A letter to Congress by Secretary of State Charles Hughes published in The New York Times February 14, 1924, outlines the reasons why Japanese exclusion would not be beneficial to the United States. Most of these reasons were political, such as the undoing of the Gentlemen’s Agreement of 1907 and hope for continued cordial relations with Japan, but Hughes obviously had some ethical backing for his arguments, such as, “[T]his enactment would be regarded as an insult not to be palliated by any act of charity,” and “In appropriately providing for a restriction of immigration, the importance of which I fully recognize, I hope that it will be possible to find some basis which will be proof against the charge of discrimination.” However opposed to the racism of the legislation Hughes might have been, his language is still laced with condescension toward Japan, possibly to appease citizens and representatives who disagreed with his claims.
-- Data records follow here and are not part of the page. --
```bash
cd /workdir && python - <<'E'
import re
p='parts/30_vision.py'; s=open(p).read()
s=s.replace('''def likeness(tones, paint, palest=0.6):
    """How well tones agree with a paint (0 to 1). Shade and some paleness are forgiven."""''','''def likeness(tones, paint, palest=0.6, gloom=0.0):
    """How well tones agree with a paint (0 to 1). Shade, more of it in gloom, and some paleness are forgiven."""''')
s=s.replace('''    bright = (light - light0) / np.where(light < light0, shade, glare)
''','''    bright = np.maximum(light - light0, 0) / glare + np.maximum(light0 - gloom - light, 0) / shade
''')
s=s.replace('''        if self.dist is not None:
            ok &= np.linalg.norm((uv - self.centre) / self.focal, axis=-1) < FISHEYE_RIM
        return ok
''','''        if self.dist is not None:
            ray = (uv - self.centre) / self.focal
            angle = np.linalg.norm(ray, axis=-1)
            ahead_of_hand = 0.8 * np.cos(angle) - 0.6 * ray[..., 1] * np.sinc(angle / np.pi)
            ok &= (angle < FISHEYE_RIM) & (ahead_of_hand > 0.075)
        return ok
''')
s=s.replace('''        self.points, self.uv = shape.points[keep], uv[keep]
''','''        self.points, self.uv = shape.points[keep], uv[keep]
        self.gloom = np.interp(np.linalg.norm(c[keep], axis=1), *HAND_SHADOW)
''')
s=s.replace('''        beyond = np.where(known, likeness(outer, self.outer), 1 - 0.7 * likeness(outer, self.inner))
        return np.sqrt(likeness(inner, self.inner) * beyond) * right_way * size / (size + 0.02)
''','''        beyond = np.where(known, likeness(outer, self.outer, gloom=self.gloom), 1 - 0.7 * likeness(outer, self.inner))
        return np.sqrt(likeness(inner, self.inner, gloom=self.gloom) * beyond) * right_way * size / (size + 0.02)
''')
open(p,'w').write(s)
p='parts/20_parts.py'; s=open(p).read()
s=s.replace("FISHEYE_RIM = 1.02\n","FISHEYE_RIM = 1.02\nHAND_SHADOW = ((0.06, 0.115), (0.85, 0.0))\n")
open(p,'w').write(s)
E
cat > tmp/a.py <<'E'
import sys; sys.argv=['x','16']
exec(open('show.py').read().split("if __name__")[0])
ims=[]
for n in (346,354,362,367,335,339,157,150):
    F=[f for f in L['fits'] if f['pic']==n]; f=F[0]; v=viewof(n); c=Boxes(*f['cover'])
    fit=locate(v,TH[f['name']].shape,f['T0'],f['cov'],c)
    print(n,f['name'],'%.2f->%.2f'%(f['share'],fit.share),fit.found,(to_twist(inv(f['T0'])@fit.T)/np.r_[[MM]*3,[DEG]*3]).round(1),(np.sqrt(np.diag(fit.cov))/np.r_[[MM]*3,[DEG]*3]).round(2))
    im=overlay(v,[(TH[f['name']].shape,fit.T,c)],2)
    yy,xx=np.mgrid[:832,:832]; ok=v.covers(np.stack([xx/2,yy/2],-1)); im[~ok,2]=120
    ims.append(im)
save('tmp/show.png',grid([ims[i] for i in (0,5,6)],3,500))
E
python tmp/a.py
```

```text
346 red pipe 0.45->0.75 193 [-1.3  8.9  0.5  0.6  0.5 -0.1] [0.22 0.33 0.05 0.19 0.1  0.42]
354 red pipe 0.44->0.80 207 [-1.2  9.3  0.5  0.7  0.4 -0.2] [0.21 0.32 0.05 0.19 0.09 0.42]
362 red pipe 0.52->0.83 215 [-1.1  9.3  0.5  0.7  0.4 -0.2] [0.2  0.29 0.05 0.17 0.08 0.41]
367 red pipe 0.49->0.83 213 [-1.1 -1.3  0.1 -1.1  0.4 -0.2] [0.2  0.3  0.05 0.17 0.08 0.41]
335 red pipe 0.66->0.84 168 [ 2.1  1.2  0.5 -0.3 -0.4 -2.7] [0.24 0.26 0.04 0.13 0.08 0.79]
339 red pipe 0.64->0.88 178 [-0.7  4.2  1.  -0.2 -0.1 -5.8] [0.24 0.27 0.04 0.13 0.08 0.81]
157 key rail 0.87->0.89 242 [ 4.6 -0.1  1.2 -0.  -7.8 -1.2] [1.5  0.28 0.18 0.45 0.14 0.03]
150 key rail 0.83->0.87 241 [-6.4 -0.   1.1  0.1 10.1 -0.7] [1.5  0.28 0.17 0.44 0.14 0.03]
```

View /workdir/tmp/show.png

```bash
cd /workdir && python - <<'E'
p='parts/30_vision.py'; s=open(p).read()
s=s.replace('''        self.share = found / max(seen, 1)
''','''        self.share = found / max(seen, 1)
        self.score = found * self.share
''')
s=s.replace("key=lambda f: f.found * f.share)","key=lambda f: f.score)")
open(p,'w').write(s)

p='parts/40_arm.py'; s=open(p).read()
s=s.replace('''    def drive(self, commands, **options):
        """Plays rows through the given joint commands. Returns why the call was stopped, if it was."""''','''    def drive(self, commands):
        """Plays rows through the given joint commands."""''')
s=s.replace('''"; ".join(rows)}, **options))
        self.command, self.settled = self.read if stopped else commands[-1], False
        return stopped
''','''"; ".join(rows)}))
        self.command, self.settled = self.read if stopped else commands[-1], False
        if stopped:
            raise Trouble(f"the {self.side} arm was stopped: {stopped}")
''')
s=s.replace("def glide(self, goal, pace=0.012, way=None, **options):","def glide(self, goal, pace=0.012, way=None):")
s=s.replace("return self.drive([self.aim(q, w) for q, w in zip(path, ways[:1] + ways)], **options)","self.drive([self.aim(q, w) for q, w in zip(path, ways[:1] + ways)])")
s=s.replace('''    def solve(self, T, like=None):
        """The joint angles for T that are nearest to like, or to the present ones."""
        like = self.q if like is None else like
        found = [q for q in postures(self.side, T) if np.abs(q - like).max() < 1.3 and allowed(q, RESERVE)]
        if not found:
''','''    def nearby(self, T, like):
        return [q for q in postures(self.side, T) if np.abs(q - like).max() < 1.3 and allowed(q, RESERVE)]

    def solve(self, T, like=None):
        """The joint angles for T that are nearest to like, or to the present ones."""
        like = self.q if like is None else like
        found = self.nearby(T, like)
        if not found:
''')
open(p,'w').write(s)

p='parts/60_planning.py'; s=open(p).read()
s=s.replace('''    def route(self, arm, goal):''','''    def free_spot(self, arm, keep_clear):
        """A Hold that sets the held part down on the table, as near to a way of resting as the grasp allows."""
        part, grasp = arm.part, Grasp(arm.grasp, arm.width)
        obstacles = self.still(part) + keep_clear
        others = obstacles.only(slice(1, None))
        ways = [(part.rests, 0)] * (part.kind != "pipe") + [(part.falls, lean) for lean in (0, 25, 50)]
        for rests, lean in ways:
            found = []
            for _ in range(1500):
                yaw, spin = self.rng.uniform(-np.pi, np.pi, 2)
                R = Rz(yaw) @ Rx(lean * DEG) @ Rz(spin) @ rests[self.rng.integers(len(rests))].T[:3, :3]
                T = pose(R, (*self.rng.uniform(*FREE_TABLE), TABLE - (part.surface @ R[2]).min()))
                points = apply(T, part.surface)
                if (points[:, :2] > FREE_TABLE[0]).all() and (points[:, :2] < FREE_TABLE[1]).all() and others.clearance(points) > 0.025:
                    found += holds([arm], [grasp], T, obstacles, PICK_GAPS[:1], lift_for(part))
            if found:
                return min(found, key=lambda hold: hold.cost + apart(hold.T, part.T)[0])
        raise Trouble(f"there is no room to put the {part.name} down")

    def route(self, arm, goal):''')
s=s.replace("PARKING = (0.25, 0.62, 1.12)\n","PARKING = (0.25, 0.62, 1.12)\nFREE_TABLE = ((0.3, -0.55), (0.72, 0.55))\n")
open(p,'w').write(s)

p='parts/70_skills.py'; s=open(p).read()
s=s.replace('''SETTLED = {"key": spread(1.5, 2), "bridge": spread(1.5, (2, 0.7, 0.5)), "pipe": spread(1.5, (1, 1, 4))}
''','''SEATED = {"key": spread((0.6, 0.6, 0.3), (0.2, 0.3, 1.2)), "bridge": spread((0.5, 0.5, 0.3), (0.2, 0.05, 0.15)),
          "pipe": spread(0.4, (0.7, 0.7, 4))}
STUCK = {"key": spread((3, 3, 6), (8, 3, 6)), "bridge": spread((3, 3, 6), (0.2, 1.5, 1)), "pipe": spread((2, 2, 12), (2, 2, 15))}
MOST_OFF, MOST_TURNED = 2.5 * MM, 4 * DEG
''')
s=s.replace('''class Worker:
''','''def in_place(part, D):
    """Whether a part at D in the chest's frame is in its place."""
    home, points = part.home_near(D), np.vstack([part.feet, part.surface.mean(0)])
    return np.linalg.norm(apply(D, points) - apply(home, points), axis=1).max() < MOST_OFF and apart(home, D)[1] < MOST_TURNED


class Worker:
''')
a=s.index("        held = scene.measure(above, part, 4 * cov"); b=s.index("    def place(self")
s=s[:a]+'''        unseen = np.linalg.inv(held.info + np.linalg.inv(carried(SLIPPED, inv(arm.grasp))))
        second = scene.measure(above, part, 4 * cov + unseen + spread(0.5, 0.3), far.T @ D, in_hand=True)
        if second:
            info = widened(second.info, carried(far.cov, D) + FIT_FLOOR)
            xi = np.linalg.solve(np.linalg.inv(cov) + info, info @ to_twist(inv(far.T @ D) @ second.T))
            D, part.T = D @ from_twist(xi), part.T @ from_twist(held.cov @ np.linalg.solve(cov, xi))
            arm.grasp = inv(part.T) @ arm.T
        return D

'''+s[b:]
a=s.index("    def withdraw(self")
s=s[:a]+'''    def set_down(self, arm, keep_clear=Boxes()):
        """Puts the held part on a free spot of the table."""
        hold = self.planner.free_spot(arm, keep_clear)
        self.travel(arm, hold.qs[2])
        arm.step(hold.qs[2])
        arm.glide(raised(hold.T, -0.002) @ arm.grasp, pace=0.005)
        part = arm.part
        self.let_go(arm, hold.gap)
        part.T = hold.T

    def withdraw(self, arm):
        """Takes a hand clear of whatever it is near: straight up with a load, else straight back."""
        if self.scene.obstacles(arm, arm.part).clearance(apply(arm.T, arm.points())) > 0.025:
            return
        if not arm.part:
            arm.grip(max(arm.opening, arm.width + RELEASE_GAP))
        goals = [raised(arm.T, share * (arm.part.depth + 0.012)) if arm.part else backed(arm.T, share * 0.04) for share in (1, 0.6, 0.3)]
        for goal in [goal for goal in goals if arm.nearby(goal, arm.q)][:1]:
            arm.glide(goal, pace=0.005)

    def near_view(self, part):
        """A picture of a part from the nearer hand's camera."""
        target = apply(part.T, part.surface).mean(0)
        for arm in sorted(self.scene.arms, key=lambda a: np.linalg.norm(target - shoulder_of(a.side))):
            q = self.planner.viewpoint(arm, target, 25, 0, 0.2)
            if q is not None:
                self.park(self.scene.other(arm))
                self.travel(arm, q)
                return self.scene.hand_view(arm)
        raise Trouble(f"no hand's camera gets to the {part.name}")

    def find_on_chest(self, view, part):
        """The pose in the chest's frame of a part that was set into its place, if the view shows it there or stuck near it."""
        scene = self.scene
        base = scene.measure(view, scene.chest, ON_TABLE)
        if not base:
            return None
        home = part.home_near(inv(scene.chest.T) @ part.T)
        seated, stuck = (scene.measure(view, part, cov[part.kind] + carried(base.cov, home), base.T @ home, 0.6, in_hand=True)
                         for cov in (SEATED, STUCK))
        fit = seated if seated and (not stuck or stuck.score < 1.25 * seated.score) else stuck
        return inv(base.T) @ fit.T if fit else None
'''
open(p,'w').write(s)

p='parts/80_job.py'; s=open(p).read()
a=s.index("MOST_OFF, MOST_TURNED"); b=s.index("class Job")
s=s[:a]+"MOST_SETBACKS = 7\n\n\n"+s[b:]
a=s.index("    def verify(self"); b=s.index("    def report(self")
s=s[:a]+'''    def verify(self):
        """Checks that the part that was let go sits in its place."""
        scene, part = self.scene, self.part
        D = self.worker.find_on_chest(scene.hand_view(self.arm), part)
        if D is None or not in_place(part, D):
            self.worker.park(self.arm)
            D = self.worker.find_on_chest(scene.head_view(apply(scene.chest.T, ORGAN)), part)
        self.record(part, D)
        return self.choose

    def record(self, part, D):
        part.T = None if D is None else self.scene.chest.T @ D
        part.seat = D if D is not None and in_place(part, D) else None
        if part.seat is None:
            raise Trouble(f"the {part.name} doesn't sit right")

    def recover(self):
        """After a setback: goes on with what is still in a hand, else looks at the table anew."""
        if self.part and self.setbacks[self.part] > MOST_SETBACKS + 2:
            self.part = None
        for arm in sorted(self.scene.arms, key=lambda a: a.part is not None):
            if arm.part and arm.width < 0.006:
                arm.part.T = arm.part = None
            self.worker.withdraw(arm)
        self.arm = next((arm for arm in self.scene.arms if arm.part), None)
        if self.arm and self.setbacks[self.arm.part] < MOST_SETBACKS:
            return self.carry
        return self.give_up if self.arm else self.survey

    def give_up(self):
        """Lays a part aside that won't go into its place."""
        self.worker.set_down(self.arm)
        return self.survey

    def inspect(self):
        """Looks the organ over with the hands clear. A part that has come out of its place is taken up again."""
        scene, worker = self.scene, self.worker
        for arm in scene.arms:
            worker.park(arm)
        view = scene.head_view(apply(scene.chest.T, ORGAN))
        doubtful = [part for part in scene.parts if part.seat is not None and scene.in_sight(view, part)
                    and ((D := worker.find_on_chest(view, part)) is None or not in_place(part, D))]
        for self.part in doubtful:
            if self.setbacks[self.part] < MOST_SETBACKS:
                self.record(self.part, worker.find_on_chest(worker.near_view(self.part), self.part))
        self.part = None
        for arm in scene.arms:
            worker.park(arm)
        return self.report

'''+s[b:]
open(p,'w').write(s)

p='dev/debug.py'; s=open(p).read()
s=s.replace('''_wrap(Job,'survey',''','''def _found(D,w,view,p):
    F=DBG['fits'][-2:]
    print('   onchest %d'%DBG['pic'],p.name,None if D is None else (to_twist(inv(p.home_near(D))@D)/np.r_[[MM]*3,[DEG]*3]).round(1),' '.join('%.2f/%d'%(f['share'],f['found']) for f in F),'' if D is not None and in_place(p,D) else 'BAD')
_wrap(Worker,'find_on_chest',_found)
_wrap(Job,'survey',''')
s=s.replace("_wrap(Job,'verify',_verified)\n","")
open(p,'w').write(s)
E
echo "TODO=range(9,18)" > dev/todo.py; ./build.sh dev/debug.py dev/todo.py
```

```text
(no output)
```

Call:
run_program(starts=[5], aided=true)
Hughes referred to Japanese as “a sensitive people” instead of a potential political ally, and still encouraged a low immigration quota of “250 or less,” to establish a proper power dynamic between the United States and Japan.
Responses to the publication of Hughes’s letter varied. One article, “Affronting Japan,” agreed wholeheartedly with Hughes, calling the House’s passage of the Immigration Act, “unwisdom.” The author went on to say, “Not only would this exclusion, as Secretary Hughes pointed out six weeks ago, undo much of the good that came from the Washington Conference, but it would place upon the Japanese people an affront that is wholly uncalled for.” Other editorials consider the legislation to be a misrepresentation of the American people and extend sympathy to Japanese. In “Differing Standards,” published April 24, 1924, the author feared that the racial quality of the Immigration Act overwhelmed the “real” reason behind the Act, which was economic.
One of the most unfortunate results of the Senate’s action in the matter of Japanese exclusion has been that in Japan the old cry has been raised that the Americans which to brand the Japanese as an ‘inferior’ race. Nothing could be further from the truth…. [T]he real issue is economic rather than social. Whatever element of ‘inferiority’ may be found, when it is considered in terms of economics, rests on the side of the whites rather than of the Asiatic races.
The writer pinned the source of economic struggle in the United States on American demands for extravagance and high standards of living. Asians, he claimed, “worked harder and lived more simply than Americans,” which hardly made them inferior. F. Milton Willis, Secretary of the World Federation League, agreed with the writer of “Differing Standards,” saying,
Your statement of the situation between Japan and our country respecting immigration is wise, kind, and true, and it should go far…to bring to the attention of the Japanese and our own people that America is not to be considered as accurately represented always by its servants at Washington.
The “respecting” American public was not being properly represented by its government, which was promoting Wilsonianism, whose values lent to international respect and acceptance. By the 1920’s, however, the Wilsonian ideal had already become a utopian goal, rather than a vehicle for political practice. According to scholar Frank Ninkovich, though Americans allegedly subscribed to Wilsonian ideals, “a global harmony of interests seemed less a utopian possibility than a commonsense truth. Commitment seemed beside the point as long as there were no fundamental threats to the nation’s existence or sense of identity.” Because the racial identity of the United States was “threatened” by the presence of Japanese immigrants and the United States had enough power to enact effective international legislation, the Anti-Japanese Immigration Act of 1924 succeeded in Congress. Based on the incredibly racist media in circulation at the time, American practice contradicted the values it promoted.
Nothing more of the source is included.